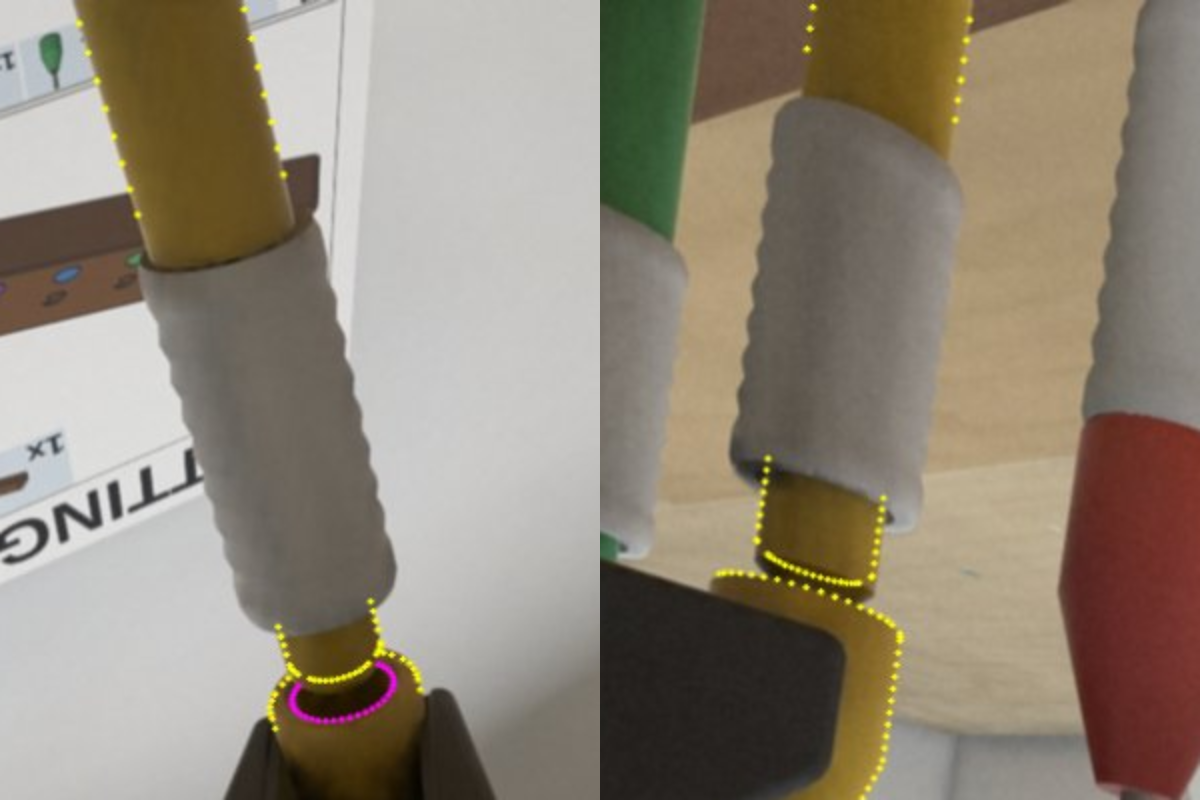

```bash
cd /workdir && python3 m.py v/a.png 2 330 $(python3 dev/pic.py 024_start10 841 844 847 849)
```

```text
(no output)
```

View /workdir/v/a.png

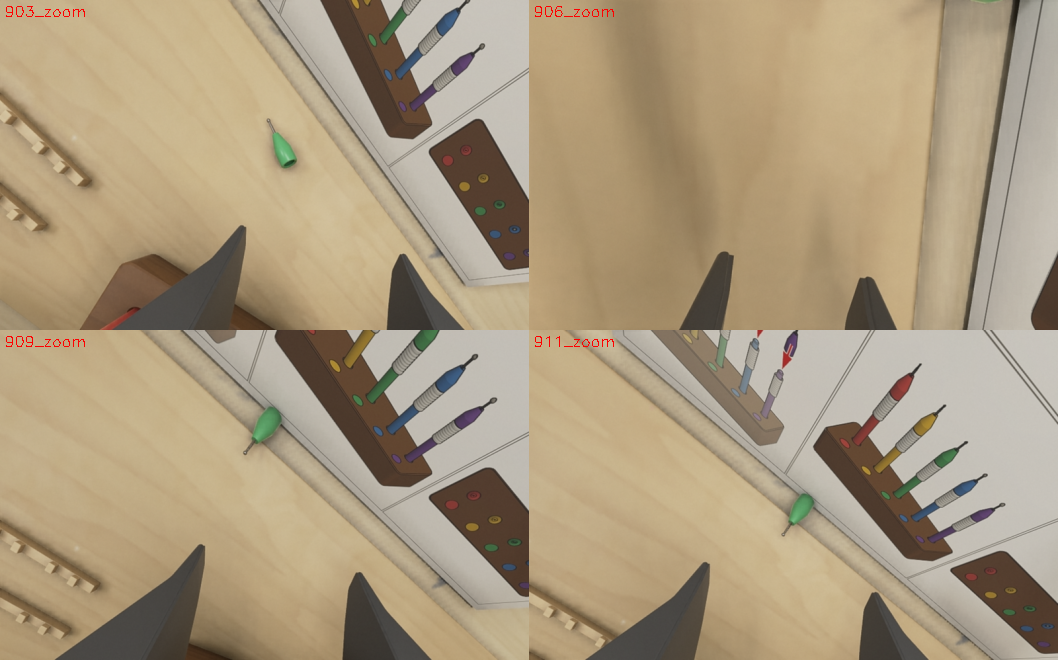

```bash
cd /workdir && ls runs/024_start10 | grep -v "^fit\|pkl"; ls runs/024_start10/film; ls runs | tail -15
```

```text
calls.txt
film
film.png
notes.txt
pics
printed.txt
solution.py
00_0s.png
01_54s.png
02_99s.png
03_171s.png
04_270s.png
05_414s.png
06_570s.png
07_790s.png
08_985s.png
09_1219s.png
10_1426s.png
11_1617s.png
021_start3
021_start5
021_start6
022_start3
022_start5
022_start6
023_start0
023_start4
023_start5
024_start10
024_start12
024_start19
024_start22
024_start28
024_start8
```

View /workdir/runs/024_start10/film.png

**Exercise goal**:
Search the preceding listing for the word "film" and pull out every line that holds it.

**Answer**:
cd /workdir && ls runs/024_start10 | grep -v "^fit\|pkl"; ls runs/024_start10/film; ls runs | tail -15
film
film.png
View /workdir/runs/024_start10/film.png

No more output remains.